Через пару часов проснулся и подался в баню с отцом. Подивился новым доскам на полу:
— Сам?
— Ну не мать же!
Фёдор, путаясь в одежде, разделся. Слова сына задели за живое, и какое-то беспокойство грызло теперь душу. Вроде и радость — сын рядом и заноза эта. Будто он — совсем уж никчёмный отец. Ни доску в бане заменить, ни на фронт сходить.
При свете лампочки в парной сын повернулся к нему спиной, и Фёдор узрел рану на его спине, ниже лопатки: неровный красный лоскут, будто неряшливо кто-то провёл вдоль позвоночника мастерком с красной глиной, заглубив в уголке. И этим же мастерком — по ноге, выше колена.
— Это… С этим и лежал? — заныло уже у отца в спине, будто тоже там полоснуло.
— Ну да… Минно-осколочные. Да нормально всё, бать. — Сын побыстрее развернулся к нему лицом, уселся на полок: — Подбрасывай там парку, не сачкуй. Главно, батя, сверху и снизу чиркнуло, аккуратно, всё хозяйство целое. — И засмеялся, довольный, что весело выкрутился из разговора.
Клубы пара метнулись из каменки к потолку и мягким парашютом спустились сверху, на отца и сына, млевших от жара.
— Я б, конешно, тебе попарил бы спину, сына, но боюсь… глядеть страшно, не то што веником, — обескураженно сознался Фёдор.
— Да я сам, батя. Голова ещё кружится с госпиталя, лучше полегоньку, сам…
Мало-помалу сын осмелел, похлестал веником ноги, грудь, не трогая там, где война оставила свои метки.
Потом он, сгорбившись от жара, вышел в предбанник. А Фёдор нещадно хлестал себя веником:
«Так тебе и надо… чёрт старый! Сына… на куски там рвёт, а я пью! Осколок-то супротив сердца! — думал он и сильнее стегал себя, причиняя себе боль… — Морпе-е-ех! Скот я, а не морпех! Отличник по выпивке».

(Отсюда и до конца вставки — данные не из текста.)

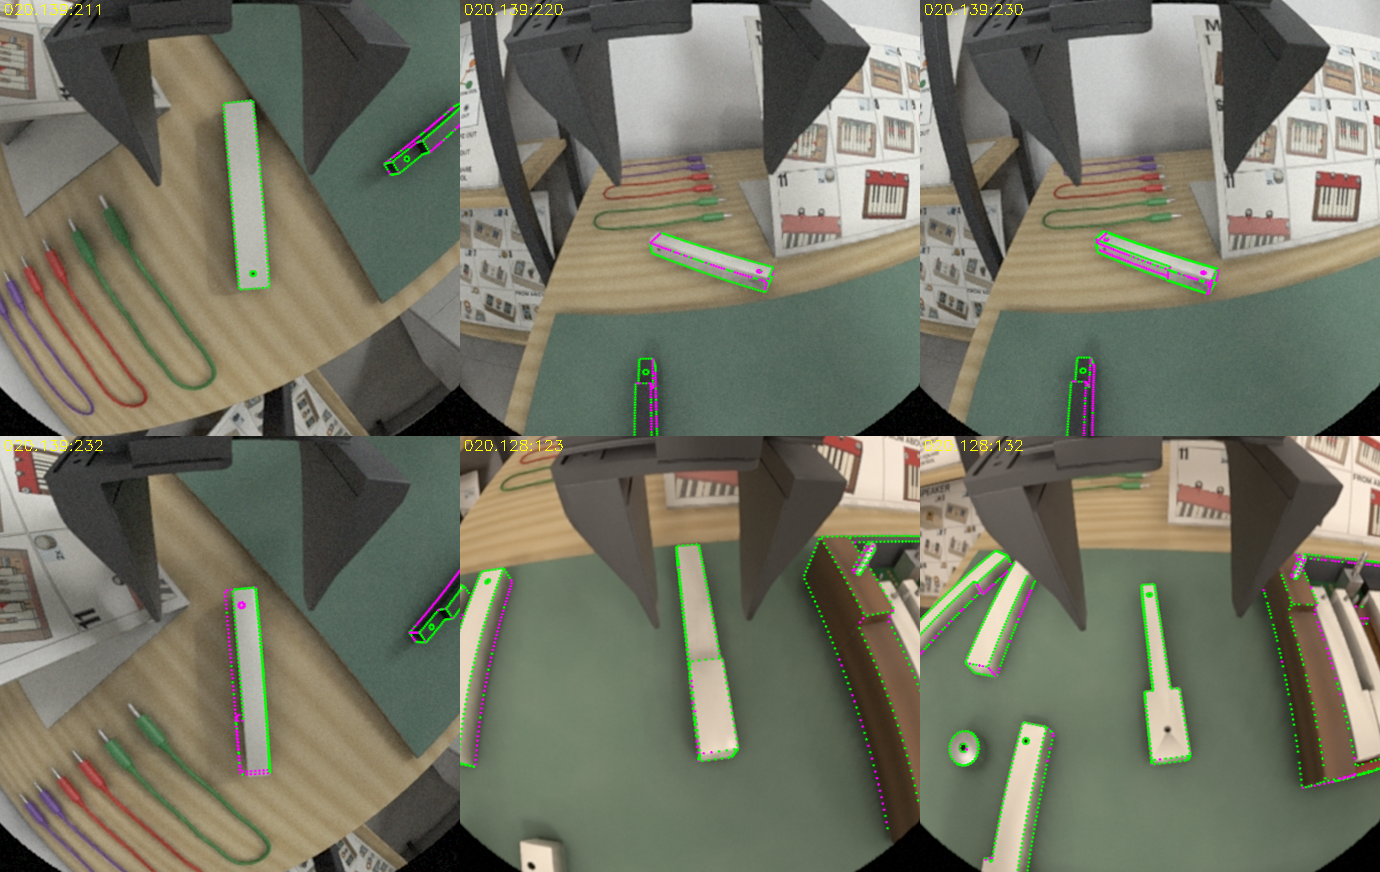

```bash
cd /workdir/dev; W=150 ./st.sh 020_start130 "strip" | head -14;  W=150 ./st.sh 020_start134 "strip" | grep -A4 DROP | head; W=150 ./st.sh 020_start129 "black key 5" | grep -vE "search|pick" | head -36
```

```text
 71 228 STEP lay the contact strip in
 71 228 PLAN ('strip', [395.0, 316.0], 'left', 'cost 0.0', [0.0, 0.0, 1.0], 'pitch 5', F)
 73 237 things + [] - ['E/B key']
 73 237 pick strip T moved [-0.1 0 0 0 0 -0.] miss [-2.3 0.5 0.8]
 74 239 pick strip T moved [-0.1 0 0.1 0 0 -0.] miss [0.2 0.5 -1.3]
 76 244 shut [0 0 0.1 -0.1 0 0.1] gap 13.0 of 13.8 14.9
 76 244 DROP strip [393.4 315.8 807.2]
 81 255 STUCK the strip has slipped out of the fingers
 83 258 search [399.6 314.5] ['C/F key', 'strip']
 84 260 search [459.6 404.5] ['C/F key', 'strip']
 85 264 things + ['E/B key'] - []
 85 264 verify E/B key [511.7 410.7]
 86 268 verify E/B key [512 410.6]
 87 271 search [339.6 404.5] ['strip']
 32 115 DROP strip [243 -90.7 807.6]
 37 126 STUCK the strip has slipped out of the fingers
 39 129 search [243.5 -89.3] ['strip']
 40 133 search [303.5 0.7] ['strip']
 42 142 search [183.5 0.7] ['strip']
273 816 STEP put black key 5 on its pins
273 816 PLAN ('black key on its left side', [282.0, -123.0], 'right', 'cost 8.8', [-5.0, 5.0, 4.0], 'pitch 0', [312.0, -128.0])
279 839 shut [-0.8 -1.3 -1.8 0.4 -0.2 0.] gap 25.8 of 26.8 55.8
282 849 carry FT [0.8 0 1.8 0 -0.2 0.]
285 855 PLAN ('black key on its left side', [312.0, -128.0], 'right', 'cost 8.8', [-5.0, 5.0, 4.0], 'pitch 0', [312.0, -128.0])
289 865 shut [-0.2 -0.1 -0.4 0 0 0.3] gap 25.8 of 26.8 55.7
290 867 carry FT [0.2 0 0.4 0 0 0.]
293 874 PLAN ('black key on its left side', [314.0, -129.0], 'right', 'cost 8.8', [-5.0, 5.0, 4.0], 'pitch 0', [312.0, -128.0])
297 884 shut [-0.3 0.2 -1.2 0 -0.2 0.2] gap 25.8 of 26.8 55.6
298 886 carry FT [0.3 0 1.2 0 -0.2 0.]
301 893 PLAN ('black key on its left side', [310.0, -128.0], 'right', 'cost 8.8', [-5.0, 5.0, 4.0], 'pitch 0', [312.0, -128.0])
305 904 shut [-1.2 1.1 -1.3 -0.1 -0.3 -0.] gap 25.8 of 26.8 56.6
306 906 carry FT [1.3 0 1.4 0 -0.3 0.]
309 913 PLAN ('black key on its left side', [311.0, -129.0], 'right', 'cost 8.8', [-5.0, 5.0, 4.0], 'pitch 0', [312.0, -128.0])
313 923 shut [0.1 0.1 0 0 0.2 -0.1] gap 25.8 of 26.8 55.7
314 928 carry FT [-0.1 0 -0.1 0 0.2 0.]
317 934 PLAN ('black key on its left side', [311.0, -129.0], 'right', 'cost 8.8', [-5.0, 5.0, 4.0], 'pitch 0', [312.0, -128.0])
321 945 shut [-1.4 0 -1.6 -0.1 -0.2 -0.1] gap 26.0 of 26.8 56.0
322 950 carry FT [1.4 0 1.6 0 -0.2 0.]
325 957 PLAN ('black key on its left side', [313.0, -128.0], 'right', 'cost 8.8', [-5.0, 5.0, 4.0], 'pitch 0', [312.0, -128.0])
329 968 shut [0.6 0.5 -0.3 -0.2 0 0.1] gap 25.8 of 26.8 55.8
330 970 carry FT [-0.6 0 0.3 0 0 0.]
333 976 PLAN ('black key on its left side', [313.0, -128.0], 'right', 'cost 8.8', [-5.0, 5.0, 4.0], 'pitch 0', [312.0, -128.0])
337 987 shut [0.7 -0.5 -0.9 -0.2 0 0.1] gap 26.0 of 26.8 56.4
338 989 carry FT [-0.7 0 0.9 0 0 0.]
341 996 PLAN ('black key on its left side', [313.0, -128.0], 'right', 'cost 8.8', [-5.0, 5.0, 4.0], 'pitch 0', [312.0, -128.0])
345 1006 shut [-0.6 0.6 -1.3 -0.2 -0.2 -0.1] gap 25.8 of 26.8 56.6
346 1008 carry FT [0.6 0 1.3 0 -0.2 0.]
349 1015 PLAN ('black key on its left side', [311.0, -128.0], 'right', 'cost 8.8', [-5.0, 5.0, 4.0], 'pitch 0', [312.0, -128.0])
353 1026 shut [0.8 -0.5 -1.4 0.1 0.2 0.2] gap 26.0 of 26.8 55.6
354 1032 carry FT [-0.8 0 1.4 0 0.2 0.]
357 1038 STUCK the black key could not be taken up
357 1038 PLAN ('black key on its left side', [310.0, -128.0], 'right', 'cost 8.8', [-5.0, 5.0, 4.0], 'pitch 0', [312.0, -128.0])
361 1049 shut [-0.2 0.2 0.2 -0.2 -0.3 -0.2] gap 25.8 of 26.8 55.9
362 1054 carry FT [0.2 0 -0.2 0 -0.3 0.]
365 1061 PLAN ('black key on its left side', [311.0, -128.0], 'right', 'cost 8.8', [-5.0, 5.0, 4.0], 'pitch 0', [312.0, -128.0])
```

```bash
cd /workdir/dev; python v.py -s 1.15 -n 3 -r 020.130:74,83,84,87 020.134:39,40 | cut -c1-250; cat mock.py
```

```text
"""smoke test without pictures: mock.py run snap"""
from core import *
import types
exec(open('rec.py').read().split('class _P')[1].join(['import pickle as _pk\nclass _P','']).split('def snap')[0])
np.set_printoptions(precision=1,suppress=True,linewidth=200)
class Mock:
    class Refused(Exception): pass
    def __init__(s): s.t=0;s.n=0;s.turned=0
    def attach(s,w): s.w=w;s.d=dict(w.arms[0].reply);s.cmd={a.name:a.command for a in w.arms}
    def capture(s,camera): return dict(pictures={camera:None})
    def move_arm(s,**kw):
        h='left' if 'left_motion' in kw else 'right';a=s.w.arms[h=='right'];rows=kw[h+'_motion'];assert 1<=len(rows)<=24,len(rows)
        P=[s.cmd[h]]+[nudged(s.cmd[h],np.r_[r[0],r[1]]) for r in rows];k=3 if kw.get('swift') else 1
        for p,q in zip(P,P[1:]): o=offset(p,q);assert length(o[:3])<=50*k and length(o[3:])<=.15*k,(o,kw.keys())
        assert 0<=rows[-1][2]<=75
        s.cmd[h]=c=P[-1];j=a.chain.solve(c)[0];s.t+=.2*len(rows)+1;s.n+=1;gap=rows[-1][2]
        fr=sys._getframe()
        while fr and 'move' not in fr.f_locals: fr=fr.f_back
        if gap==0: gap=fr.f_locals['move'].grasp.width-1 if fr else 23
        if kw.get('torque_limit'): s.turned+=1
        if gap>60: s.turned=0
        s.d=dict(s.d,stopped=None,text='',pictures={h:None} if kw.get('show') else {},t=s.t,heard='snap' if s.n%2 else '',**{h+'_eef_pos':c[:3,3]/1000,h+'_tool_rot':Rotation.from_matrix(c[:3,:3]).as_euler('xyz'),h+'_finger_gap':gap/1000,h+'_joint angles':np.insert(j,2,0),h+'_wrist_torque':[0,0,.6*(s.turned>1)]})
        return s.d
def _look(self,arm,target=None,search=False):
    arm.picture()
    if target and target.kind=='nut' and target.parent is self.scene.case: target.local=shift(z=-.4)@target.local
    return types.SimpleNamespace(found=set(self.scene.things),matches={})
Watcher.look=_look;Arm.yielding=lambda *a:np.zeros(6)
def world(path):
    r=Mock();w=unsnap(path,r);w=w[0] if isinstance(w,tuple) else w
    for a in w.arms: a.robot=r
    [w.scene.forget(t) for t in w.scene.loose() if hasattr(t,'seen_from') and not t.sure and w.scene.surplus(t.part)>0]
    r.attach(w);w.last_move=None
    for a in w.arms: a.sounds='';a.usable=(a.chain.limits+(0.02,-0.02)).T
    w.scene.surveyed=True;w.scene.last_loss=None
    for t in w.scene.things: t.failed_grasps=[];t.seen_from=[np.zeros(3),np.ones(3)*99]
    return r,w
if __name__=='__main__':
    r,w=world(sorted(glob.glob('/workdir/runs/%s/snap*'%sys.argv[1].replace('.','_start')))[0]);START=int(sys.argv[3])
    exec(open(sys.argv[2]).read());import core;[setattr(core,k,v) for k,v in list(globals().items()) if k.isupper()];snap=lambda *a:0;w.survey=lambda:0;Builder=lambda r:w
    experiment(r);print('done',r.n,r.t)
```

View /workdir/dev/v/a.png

Нахлеставшись, припал к бочке и жадно отхлебнул из неё воды, сдвинув плавающий березовый лист.
— Щас я выстужу маленько, да помоемся, — позвал сына во второй заход.
После бани, красные и размякшие, пришли в дом, снова сели за стол. Исходили паром над тарелкой горячие блины, бликовала и просилась к блинам сметана, манили свежие огурцы, под выпивку принесла Татьяна и солёных харюзков.
На протянутую хозяйкой бутылку Фёдор взглянул хмуро, глазами приказал — убери.
Попили чай, стряпню попробовали, и сын снова ушёл в спальню, отсыпаться.
— Колька не звонил?
— Звонил бы, дак я бы даже прибежала в баню. Нет. — Татьяна замолчала, потом кивнула на двери спальни и тихо спросила:
— Ничо он там? Худо не стало?
— Ничо. Пусть отсыпается. Тихо у нас тут, благодать.